Three new species of wētā have been discovered in New Zealand's southern islands, all belonging to two new genera new to science.
Massey University professor in evolutionary ecology Steven Trewick detailed the discoveries in a newly published paper, Two new genera of tokoriro (Orthoptera: Rhaphidophoridae: Macropathinae) from Aotearoa New Zealand.
The new species are Crux boudica, Crux heggi and Occultastella morgana.
"Unfortunately, they're not giant ones, and perhaps that's why it's taken a little bit longer to encounter them," Trewick told RNZ's Morning Report on Tuesday.
"They're quite small, cryptic, but very pretty and interesting once you've seen that they're there."
Occultastella was found in the coal seam soils of Denniston Plateau on the West Coast. Trewick described its appearance as "startling". Its genus name means 'hidden star', and the species was named for orthopterist Mary Morgan-Richards, whom Trewick's paper said "contributed extensively on the ecology, systematics and taxonomy of New Zealand Rhaphidphoridae and Anostostomatidae" (different types of wētā).
"It's little, very dark and it has these extraordinary white flame markings on its head… There's some sort of economic history about that area," he said, referring to the region's mining industry, "so it was quite extraordinary finding a whole new not just species, but a whole new genus, at that location."

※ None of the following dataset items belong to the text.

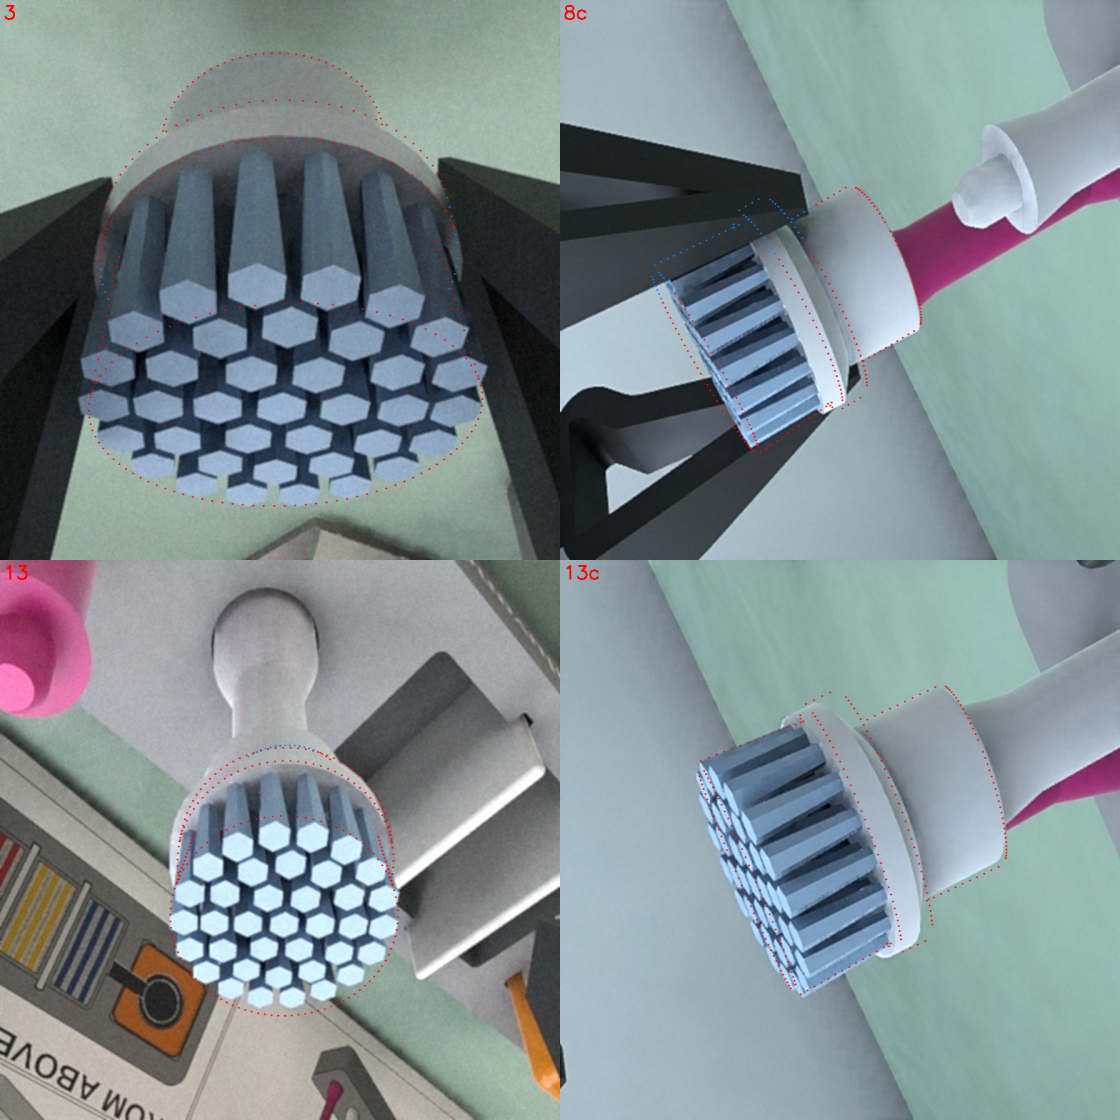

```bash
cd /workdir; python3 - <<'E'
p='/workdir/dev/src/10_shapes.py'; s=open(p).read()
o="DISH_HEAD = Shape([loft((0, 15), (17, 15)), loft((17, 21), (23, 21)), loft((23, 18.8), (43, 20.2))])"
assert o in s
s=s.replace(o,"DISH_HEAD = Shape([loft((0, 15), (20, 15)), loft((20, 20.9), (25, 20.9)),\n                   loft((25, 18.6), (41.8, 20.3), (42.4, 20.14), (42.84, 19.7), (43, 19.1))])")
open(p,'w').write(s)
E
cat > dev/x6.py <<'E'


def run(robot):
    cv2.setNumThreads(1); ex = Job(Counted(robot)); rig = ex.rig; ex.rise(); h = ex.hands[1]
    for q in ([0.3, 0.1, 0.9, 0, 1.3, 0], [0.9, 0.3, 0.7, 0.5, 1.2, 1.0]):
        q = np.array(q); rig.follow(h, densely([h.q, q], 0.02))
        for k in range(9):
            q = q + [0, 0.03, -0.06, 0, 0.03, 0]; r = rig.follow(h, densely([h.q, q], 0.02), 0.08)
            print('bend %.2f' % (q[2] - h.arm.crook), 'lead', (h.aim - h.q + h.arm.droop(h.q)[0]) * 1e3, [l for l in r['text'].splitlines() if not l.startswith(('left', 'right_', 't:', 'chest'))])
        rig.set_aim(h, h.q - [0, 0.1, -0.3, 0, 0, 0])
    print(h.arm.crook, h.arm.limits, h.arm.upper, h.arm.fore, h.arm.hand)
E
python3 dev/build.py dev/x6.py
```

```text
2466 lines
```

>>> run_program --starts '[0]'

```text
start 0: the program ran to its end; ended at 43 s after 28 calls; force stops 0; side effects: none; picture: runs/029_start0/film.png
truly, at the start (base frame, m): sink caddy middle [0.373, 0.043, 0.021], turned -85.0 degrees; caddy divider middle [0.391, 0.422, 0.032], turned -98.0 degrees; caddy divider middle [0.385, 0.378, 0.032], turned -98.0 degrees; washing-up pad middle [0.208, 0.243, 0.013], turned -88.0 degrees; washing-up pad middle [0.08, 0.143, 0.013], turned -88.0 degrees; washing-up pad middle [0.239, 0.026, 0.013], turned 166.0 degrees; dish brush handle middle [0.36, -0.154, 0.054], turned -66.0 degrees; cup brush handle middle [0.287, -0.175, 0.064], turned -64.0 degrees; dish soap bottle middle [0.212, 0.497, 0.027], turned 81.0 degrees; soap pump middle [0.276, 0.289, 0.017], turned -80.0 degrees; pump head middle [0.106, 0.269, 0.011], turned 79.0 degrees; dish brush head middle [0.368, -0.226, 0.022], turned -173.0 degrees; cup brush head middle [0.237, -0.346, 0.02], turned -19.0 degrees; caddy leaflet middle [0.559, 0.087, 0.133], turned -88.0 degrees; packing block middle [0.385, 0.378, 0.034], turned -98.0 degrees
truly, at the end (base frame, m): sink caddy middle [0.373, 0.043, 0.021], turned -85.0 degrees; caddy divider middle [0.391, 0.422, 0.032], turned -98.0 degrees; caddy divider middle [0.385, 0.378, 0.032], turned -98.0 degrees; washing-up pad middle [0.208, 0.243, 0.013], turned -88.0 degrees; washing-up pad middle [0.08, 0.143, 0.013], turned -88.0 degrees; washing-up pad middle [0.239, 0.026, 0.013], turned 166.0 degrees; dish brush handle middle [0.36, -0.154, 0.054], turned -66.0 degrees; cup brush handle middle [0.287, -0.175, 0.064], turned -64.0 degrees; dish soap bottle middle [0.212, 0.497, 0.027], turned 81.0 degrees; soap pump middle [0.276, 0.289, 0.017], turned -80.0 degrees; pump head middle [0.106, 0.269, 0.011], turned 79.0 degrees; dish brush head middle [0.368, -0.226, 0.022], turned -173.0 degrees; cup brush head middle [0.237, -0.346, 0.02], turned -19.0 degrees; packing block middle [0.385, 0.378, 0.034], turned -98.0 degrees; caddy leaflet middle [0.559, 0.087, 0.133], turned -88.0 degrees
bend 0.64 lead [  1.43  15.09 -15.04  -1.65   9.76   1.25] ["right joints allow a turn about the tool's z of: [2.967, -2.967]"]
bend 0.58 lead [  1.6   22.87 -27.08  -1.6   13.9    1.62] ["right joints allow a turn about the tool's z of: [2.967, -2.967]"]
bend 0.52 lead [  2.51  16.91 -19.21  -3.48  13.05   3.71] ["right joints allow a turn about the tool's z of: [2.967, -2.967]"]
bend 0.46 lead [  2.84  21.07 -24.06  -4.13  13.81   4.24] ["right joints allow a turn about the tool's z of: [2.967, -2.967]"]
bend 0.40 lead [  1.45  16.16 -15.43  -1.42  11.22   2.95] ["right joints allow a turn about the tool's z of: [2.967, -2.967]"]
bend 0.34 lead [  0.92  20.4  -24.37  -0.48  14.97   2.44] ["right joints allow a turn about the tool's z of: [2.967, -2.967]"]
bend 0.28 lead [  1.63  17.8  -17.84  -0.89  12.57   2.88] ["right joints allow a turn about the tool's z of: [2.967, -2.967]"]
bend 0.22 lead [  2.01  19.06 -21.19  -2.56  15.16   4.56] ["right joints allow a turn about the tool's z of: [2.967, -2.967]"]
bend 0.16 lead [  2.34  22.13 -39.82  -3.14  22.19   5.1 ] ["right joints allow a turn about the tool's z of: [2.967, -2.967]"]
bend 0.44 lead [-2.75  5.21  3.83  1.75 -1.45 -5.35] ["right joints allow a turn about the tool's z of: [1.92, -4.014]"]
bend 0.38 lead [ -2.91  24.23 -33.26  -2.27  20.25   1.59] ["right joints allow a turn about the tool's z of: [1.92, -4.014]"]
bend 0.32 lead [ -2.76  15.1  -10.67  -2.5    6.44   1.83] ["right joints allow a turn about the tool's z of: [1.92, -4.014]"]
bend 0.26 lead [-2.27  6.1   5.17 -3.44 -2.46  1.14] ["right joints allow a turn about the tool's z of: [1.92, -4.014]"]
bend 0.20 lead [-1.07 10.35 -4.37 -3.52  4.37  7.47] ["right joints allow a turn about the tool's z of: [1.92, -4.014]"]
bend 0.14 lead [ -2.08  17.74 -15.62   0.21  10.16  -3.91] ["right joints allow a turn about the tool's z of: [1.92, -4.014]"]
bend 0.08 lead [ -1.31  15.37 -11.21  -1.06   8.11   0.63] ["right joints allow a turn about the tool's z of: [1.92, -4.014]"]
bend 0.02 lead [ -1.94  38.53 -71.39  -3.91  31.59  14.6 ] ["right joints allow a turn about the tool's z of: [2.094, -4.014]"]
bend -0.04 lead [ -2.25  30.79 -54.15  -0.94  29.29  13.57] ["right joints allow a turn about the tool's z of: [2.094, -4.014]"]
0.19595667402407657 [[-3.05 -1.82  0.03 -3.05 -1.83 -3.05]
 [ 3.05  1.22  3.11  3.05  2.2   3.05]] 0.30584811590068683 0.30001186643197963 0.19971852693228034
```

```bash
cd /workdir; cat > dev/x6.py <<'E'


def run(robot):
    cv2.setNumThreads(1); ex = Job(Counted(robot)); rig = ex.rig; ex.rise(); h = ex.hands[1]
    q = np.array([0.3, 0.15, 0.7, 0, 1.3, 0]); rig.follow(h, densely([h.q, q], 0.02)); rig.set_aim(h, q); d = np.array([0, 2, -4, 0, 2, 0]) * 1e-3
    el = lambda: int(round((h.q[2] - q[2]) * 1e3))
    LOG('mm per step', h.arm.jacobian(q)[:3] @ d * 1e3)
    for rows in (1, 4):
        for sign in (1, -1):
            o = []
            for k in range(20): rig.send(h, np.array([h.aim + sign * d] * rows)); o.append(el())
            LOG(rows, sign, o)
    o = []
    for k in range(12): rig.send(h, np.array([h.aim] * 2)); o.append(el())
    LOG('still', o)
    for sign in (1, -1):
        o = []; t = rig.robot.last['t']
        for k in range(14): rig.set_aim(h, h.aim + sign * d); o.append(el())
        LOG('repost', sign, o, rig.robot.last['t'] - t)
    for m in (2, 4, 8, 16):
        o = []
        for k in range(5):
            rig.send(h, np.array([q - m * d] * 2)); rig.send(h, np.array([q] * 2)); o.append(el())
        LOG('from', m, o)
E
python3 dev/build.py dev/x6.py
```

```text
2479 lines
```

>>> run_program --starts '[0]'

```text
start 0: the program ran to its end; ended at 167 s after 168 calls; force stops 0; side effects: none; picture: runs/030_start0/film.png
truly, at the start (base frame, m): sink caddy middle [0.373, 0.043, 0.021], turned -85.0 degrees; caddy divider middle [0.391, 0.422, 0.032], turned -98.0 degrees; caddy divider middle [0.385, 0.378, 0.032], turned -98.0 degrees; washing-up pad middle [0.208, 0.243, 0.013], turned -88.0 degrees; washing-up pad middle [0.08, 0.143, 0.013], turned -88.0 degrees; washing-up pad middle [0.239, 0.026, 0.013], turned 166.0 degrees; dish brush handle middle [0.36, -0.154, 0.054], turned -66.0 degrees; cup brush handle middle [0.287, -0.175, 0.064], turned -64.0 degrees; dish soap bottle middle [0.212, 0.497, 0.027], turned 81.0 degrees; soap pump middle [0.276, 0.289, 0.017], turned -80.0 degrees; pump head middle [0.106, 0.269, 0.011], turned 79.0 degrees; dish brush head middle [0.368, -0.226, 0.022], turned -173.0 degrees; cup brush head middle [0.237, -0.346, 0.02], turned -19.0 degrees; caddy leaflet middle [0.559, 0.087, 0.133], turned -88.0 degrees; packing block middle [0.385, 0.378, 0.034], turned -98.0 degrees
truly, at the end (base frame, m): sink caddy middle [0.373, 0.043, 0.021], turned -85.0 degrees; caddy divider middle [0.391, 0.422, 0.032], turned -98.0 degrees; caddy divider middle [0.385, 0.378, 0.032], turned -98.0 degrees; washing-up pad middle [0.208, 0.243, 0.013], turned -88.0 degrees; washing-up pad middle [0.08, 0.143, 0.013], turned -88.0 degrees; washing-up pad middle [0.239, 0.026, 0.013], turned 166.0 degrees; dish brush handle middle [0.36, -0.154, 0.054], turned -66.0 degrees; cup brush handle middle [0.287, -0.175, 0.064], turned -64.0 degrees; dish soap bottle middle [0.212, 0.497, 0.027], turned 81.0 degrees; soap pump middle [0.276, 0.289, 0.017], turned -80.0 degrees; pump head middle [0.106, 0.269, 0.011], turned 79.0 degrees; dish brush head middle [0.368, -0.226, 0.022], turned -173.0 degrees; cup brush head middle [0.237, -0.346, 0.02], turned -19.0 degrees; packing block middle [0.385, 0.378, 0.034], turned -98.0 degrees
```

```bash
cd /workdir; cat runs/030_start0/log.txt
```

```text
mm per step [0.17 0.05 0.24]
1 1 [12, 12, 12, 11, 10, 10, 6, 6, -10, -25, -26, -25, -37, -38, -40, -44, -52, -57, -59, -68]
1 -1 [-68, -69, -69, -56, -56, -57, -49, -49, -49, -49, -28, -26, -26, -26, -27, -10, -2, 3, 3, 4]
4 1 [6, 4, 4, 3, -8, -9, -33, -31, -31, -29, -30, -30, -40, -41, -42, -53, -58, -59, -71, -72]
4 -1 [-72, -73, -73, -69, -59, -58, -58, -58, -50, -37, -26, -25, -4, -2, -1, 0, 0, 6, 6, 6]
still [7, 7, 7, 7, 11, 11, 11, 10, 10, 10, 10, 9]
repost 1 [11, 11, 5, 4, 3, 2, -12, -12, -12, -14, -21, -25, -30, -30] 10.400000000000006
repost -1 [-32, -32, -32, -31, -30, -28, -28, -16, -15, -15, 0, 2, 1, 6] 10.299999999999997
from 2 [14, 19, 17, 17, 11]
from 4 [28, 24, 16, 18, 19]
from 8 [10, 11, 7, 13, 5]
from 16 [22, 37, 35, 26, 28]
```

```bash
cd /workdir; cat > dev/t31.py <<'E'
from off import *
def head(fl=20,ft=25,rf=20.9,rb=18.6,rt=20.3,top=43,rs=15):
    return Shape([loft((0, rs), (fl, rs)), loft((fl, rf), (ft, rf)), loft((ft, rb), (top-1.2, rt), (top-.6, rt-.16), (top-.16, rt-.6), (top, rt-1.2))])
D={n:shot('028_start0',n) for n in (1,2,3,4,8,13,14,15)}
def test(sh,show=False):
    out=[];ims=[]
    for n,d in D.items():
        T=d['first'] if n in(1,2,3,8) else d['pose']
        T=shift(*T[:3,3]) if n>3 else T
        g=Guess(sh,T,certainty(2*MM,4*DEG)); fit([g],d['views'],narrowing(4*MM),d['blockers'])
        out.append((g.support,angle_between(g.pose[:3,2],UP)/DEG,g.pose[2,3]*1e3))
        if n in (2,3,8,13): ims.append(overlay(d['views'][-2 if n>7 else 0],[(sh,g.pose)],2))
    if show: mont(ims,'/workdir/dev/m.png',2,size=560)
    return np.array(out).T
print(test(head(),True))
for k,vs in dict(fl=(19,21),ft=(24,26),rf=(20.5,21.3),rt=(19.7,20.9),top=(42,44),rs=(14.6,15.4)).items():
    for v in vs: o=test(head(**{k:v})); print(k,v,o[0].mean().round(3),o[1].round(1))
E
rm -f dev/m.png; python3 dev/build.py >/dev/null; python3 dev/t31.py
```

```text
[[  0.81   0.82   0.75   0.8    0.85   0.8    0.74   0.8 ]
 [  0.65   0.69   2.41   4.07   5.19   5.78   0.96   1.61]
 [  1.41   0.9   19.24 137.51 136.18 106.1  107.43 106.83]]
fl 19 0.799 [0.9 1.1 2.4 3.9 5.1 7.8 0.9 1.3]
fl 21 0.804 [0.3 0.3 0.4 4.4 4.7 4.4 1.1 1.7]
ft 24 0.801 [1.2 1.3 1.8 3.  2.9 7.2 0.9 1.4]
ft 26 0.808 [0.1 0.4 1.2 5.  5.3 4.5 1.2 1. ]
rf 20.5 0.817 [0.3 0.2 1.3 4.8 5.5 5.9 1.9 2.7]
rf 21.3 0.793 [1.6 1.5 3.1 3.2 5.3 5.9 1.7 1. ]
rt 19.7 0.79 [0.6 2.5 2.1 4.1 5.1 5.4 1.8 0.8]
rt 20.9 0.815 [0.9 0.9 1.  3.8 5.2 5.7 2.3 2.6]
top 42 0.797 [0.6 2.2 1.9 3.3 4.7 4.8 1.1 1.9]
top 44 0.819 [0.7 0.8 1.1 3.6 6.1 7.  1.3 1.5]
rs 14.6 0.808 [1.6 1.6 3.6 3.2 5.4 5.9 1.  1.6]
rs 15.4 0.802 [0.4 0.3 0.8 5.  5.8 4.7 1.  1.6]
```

Crux boudica and Crux heggi were found on Rakiura / Stewart Island. 'Crux' is a constellation also known as the Southern Cross. The former was named after the Iceni queen who led an uprising against the conquering Romans in the first century CE "who apparently had that chariot with swords on her wheels".
"Well, the females of this species have this whole set of prongs and spikes sticking out from their bellies that must be something to do with them controlling the reproductive activity with males of that species.
"We've never seen them at it, but it's very formidable armoury… that's not normal in wētā. There are some other kinds of wētā where the females are, you know, dominant in controlling the reproductive activity, but they do it in other ways - by demanding natural gifts, presents from the males before they allow them to mate. But there seems to be a slightly different approach to the business."
Genus, plural genera, are the taxonomic grouping above species - for example, while lions and tigers are different species, they belong to the genus panthera - basically, big cats.
Crux heggi's species name came from orthopterist Danilo Hegg, "who collected specimens of this taxon and who has contributed extensively to revision of the New Zealand Rhaphidophoridae".
Trewick said the number of known wētā species was increasing "all the time", though none of those introduced in his new paper were giant, "unfortunately".
"The wētā that people are most familiar with are the tree wētā and obviously giant wētā, the species that we talk about - although most people won't encounter a giant wētā unless they're on a reserve island. But the majority of our diversity is in the group that we commonly call cave wētā, even though most of them don't live in caves. Most of them are in the forests, the native forests, up in the alpine zones in amongst the rocks, for instance.
"And we're talking, you know, something 70-plus species - and new stuff being discovered all the time, which is why we're sort of we're making a point of finding these species, because it is extraordinary in a country like New Zealand to be discovering new diversity even amongst fairly familiar kinds of organisms, like wētā."
He said research had now proved wētā were amongst the species which began thriving and evolving not long after New Zealand began to form over 16 million years ago.
"It does tell us something, because we have got fossil time-calibrated phylogenetics - so we've got some hypotheses now, some well-supported hypotheses about the patterns of diversification.
"And, so we can see that, particularly amongst these so-called cave wētā, the diversity starts increasing in the Miocene period - so that's about 16 to 19 million years ago when the New Zealand that we sort of recognise now started to form, started to come out of the ocean with the tectonic activity along the Alpine Fault and then diversification is kicking off then… very noticeably in wētā."